Condolences to everyone who has lost family or friends in these unprecedented times.
I didnt live through WW2 so have no personal experience of those years. However, I feel something has happened to our characters in the decades since then. There have been huge improvements in living standards, life expectancy and opportunity (though these have been going into reverse for many people in recent years).
But I don't think it has made all of us resilient. I think we believed the advertising which told us we were worth it and that we shouldn't deny ourselves the treats and the travel and the comforts. But as the saying goes - just cos you can, doesn't mean you necessarily should. So, many overconsumed and thought that the good times, like the ravaged planet, would never end. And the realisation that what many believed was a solid, guaranteed existence could be swept aside by a tiny, invisible virus from the other side of the world is difficult to bear.

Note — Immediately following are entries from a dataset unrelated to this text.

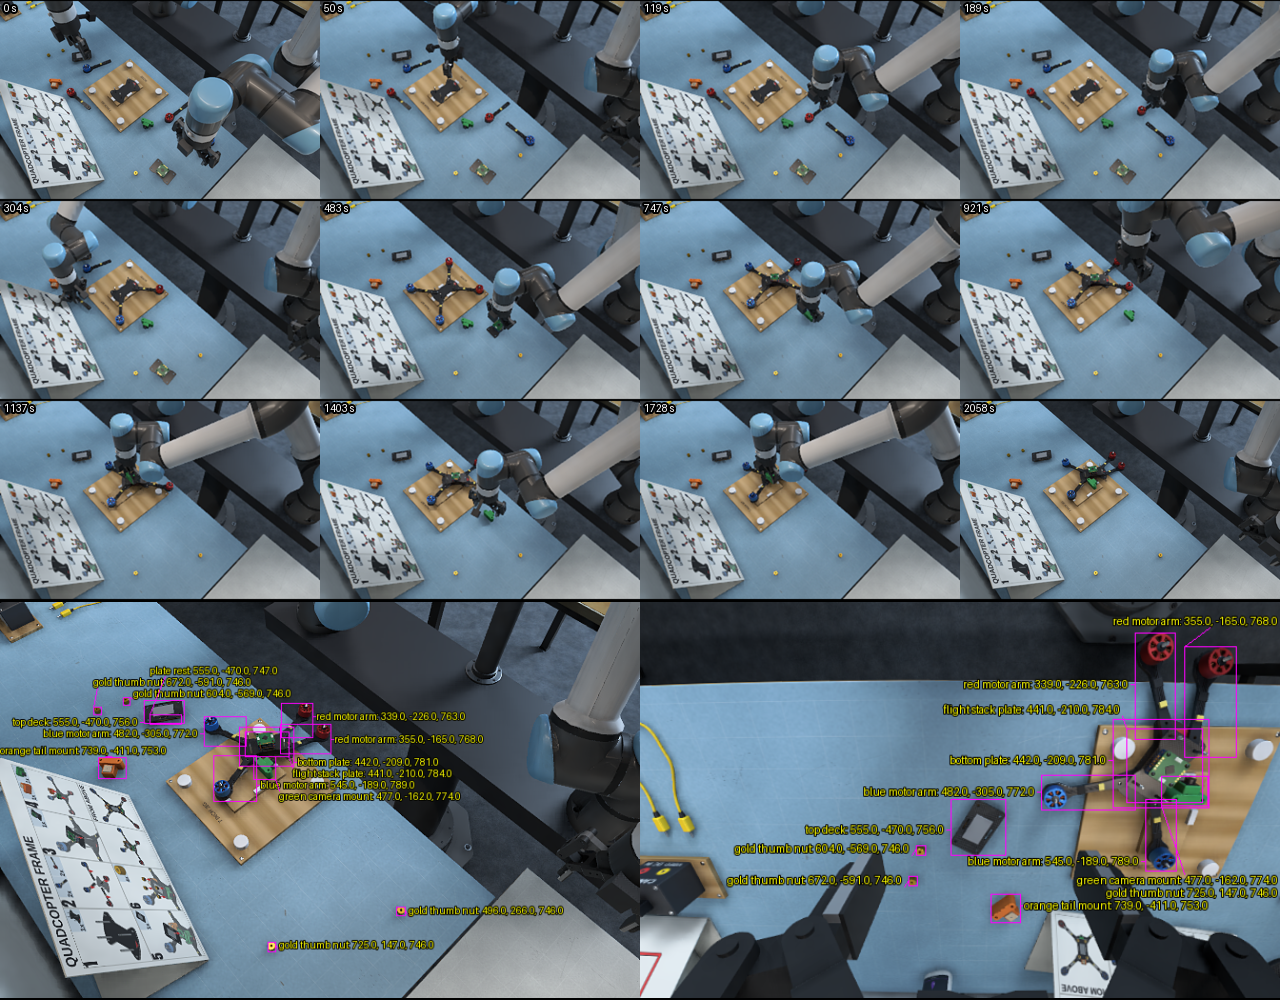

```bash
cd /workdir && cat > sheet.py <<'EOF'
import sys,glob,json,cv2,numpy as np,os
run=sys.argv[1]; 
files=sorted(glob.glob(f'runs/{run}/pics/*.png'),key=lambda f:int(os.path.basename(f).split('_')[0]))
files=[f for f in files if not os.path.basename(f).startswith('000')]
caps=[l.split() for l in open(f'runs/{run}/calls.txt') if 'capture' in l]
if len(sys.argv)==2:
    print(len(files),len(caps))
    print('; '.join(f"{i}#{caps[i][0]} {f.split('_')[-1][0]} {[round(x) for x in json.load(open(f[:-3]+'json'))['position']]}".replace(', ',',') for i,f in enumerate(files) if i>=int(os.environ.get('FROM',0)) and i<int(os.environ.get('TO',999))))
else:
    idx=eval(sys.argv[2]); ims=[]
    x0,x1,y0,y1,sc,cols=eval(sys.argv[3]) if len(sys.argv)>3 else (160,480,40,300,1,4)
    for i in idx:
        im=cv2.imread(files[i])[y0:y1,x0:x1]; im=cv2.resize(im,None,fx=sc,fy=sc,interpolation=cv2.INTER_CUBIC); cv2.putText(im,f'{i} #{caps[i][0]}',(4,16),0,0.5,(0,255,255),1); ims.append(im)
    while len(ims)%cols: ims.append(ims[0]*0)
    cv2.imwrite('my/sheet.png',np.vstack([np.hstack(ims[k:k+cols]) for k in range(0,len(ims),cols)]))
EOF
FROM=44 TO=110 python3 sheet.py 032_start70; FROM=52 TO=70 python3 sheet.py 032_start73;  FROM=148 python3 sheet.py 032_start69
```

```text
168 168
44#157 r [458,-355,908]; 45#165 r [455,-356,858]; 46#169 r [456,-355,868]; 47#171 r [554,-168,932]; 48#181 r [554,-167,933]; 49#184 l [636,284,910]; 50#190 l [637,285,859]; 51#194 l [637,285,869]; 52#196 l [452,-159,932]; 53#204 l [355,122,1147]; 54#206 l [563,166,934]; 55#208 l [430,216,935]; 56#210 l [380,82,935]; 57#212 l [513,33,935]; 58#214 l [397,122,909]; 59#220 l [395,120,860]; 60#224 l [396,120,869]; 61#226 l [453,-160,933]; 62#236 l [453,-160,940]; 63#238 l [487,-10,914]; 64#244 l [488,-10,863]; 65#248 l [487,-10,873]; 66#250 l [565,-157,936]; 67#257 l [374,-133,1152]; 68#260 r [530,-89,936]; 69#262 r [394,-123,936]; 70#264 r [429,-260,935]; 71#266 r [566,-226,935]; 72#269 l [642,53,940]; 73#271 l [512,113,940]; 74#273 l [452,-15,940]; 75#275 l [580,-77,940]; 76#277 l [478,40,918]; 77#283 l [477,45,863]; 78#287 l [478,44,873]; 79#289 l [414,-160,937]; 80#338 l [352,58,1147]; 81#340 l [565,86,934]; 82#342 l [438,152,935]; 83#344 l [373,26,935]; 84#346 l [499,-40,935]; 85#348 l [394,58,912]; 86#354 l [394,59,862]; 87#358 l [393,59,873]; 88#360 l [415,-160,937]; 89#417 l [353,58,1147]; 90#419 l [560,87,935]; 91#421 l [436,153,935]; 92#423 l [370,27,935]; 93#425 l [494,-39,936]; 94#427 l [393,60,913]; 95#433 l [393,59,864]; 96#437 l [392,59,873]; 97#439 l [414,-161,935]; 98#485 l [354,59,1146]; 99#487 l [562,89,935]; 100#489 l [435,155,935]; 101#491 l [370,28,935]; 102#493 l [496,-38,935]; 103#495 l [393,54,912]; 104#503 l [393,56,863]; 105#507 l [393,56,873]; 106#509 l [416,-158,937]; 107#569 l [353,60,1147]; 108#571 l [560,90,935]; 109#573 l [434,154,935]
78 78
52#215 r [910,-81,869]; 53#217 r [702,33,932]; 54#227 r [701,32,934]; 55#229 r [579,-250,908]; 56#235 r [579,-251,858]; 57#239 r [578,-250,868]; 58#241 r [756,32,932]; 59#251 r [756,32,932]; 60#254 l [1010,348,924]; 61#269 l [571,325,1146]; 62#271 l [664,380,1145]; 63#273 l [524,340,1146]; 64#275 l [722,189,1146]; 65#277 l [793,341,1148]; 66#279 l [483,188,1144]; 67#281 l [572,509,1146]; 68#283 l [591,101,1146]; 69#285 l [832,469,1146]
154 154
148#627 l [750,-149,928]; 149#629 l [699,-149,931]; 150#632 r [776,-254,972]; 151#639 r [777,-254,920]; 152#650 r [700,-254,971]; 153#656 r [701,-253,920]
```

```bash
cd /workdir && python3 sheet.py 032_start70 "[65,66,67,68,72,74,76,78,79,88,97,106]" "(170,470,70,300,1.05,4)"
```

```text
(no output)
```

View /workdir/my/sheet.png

But, most of us are not being sent to fight in the rat-infested trenches for years, or becoming displaced peoples, or starving. People have had to endure those kind of long-lasting, life-changing privations since the beginning of humanity. Most of us never had those experiences, thank goodness. So I think we took a lot of our privileges and good fortune for granted. And now we're discovering the harsh truth of you don't know what you've got till its gone.
We want our familiar lives back. But we've only had four or five weeks of this new reality. In the last war, people had to endure that many years, without most of the luxuries that most of us have these days.

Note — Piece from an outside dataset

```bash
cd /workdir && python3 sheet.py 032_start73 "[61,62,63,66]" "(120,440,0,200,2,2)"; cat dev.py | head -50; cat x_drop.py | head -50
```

I'm only thinking out loud here, but I suspect we'll find the journey out of this easier when we can accept that actually not everything should go back to how it was before, if we're all to survive and thrive in a new way. It's been highlighted in a very graphic way that our priorities as a society must change. I'm taking comfort and hope from the many stories of bravery and generosity. A life where our collective and personal focus is the welfare of us all sounds pretty attractive right now.